When TNG debut, it marked a dramatic change in Starfleet's taxonomy: red, previously the shirt color of security and engineering personnel, was now worn by the indispensable command track. Former redshirts the quadrant over breathed a sign of relief to receive their new uniforms, as in the era of the gold-dressed Kirk, a red shirt was the mark of death, with these expendable bodyguards suffering more away team fatalities than any other group. This trend wasn't just a popular misconception born of fear and superstition, either: courtesy StarTrek.com, a recent statistical study proves what an unfair lot redshirts have.

Not everyone appreciates the burden of being a TOS-era redshirt; in fact, some groups are downright insensitive. Courtesy TrekToday comes news of a health care company that promises its clients "the RedShirt Treatment". Independent Health promises that, no matter who you are, when you call, or what your problem is, you're pretty much screwed.

But that's okay, because even though death is final (unless you're Spock, Kirk, Scotty — or even Denise Crosby), Eternal Image will be the last ones to let you down.
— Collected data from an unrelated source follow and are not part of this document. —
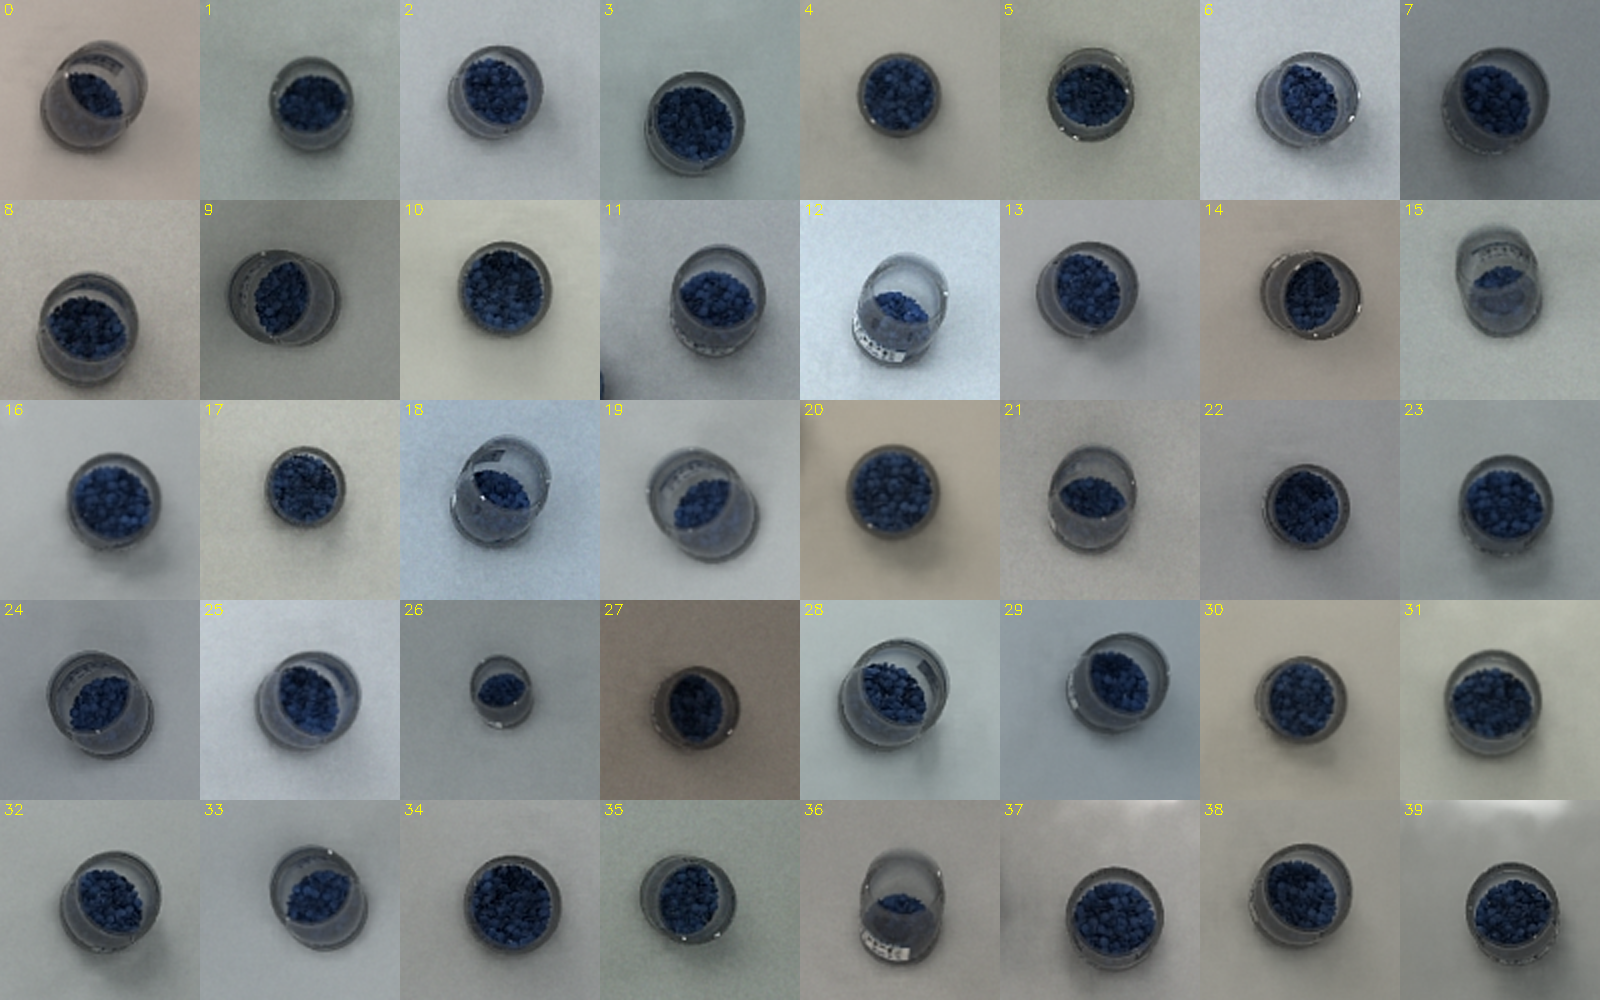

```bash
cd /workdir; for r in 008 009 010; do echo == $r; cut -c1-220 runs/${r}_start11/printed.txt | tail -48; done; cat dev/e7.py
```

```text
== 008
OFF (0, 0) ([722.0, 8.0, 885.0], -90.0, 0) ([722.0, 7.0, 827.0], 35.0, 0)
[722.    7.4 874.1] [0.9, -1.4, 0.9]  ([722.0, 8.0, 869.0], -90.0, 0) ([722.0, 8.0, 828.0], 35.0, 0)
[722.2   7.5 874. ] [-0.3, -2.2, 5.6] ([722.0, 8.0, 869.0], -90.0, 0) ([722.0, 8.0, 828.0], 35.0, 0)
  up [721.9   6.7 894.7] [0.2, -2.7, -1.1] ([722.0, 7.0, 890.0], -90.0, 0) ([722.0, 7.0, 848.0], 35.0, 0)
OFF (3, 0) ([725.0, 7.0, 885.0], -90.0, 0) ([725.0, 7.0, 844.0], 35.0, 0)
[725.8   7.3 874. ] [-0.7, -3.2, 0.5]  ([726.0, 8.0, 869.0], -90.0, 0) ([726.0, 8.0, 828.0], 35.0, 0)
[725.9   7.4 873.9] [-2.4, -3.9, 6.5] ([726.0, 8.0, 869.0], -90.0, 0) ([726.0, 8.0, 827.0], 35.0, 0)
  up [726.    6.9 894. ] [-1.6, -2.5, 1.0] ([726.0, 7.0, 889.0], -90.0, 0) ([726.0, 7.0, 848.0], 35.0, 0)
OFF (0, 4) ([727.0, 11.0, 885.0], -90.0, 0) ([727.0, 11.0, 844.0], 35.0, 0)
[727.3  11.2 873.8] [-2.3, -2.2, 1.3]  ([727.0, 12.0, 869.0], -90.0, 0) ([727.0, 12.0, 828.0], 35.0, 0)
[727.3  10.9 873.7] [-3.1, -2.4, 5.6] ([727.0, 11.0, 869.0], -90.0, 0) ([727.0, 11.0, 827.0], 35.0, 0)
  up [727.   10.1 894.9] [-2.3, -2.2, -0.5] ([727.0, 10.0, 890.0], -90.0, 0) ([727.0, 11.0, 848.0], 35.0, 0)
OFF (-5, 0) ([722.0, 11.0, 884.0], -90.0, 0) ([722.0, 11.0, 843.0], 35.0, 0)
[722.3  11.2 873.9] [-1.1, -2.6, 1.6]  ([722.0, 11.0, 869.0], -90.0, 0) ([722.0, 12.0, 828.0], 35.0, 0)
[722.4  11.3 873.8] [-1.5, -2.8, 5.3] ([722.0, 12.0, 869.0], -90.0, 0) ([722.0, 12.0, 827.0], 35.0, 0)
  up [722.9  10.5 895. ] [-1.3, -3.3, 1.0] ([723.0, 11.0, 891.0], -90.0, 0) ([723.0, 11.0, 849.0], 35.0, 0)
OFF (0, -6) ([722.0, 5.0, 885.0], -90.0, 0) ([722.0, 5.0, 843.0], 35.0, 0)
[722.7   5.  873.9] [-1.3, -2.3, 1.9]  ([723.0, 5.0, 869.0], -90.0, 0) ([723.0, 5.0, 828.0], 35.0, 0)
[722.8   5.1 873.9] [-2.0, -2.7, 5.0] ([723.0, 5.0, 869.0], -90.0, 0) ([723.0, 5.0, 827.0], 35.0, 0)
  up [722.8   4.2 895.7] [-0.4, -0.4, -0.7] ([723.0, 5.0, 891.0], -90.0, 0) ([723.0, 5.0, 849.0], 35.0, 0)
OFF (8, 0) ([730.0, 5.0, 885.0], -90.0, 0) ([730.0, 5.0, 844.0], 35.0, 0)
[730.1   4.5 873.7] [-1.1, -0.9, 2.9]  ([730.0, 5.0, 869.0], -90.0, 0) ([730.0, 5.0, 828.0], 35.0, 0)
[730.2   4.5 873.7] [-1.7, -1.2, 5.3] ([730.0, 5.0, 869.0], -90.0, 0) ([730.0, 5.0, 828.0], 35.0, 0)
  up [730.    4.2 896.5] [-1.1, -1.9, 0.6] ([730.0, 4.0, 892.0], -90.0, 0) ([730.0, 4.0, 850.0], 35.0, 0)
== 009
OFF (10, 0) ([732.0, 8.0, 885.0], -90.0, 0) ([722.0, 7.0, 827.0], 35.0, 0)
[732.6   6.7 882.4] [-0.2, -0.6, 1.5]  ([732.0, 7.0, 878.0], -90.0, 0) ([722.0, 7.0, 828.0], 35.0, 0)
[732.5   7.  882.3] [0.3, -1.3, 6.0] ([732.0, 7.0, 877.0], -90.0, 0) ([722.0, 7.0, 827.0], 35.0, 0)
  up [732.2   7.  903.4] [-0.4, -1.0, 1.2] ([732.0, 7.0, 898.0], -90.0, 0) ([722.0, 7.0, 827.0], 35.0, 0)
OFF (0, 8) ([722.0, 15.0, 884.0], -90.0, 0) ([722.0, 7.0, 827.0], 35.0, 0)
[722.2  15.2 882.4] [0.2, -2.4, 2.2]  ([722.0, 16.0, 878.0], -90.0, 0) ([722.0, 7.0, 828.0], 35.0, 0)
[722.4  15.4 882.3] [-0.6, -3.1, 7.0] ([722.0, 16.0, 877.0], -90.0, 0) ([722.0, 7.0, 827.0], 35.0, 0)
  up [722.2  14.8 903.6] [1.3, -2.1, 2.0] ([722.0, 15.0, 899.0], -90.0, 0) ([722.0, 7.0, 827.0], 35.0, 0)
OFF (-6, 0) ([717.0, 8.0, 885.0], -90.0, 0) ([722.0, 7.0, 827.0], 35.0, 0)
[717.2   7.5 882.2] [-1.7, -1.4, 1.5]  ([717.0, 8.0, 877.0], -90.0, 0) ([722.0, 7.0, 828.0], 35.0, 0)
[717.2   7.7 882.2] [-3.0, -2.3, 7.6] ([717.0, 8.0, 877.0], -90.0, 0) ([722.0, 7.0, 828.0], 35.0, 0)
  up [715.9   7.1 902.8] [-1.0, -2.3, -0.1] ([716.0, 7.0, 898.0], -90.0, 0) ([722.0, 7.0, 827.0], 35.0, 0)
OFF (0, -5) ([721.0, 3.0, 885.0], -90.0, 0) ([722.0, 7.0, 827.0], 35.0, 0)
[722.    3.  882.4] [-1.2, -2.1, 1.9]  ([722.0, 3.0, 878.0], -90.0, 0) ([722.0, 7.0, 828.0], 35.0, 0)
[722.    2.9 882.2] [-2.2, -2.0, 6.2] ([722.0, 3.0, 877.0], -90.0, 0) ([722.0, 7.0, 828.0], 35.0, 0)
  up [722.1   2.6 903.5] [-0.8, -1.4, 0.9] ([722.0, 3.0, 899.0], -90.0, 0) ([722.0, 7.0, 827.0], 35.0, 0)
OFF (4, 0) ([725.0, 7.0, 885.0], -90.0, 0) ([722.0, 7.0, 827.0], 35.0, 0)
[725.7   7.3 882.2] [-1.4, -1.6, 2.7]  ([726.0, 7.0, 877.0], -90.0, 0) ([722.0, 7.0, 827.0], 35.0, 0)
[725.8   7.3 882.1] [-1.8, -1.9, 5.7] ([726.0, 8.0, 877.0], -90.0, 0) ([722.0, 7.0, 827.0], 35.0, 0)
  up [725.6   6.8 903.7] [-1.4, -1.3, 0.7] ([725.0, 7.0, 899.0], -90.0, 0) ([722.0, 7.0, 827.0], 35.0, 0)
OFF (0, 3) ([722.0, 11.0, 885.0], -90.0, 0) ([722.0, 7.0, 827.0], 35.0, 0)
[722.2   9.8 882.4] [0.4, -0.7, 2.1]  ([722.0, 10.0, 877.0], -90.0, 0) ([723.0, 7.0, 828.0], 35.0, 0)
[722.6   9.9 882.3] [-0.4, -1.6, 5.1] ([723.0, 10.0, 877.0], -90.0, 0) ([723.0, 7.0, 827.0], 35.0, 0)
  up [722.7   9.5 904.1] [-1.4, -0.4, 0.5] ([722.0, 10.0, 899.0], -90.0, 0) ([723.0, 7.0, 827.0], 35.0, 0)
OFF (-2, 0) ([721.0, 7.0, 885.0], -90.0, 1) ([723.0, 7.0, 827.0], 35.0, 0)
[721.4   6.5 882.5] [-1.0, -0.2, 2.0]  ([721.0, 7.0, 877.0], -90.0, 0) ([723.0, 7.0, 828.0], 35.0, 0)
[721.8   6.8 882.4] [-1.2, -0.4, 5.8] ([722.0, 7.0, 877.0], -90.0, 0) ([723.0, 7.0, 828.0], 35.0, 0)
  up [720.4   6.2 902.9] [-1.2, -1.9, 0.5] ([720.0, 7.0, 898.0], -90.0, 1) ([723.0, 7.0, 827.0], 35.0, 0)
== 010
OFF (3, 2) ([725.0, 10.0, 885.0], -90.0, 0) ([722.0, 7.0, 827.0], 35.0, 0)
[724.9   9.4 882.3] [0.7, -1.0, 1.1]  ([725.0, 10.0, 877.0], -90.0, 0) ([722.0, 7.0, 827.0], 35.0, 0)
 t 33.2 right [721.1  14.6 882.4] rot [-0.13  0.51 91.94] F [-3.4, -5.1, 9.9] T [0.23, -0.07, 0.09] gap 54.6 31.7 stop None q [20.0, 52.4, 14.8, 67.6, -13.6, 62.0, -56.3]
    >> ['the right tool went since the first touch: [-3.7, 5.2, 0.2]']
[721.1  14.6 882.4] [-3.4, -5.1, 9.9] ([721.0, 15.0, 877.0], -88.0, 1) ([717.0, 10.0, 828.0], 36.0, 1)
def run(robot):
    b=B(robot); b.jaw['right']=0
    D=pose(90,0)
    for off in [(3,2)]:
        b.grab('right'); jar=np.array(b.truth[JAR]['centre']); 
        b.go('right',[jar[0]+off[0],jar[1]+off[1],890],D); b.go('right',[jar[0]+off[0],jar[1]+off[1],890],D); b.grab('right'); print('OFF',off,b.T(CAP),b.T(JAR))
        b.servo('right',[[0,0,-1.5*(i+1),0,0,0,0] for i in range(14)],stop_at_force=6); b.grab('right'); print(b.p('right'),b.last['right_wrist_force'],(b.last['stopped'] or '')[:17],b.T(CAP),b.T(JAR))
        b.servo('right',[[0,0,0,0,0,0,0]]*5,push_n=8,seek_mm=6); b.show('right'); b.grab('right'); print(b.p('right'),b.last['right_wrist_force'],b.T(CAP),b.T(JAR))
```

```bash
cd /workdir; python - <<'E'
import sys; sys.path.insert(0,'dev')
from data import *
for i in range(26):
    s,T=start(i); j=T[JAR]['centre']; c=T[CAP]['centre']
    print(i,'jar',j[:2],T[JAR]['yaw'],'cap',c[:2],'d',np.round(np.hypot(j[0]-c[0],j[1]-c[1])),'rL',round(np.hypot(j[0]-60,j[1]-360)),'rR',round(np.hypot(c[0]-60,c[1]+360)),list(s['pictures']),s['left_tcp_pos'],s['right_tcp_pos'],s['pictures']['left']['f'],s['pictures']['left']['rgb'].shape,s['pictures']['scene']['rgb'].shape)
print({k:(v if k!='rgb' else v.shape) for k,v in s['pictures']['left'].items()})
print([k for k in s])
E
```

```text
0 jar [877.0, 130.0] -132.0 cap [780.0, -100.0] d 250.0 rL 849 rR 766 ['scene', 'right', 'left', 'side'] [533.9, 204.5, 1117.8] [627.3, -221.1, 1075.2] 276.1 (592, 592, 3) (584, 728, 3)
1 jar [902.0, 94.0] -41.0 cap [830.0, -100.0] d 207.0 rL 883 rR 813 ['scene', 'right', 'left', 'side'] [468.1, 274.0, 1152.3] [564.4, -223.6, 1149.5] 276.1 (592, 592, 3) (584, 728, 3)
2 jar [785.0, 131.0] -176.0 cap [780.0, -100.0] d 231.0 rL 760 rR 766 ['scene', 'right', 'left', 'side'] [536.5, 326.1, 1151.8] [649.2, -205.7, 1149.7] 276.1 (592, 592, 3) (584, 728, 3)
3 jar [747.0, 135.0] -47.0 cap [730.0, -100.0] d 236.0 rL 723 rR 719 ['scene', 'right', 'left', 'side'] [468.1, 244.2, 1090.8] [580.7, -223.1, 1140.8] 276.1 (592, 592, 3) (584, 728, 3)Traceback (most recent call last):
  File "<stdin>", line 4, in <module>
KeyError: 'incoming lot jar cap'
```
When you're ready for the final frontier, this Michigan-based funerary company will ensure you receive the honor normally reserved for photon torpedoes: to be buried or cremated in the Star Trek-branded funeral or urn of your choice. (Tip of the hat to Dayton Ward)

Star Trek is a story with powerful lessons for all of humanity. But most of all, The Next Generation offers us hope for change and for a better future — no matter your shirt color. So live long — or die trying!


Also in the TNG at 20 series:

TNG at 20: But Don't Take My Word For It

09/27/07 5:22 PM

The upcoming TNG complete series box set has a bonus disc of unique features, interviews, and documentaries. Though there is some unearthed arcana from decades ago, much of the material is retrospective in nature, created exclusively for this DVD collection.

It can be fun to look at the making of Star Trek: TNG as it was actually being made. Without the benefit of hindsight, documentaries that are as old as the show they're inspecting have a certain nostalgic quality. And who brings that magic to life better than LeVar Burton, host of Reading Rainbow?

Before (and while!) he was Geordi LaForge but after Kunta Kinte, Mr. Burton hosted this PBS children's educational series that explored the power of books, fiction, and imagination. He took advantage of being an explorer of both space and imagination when he brought the show he hosted behind the scenes of his "other" show. Now available on YouTube as a three-part series is that episode of Reading Rainbow.

So open the video — and open your mind.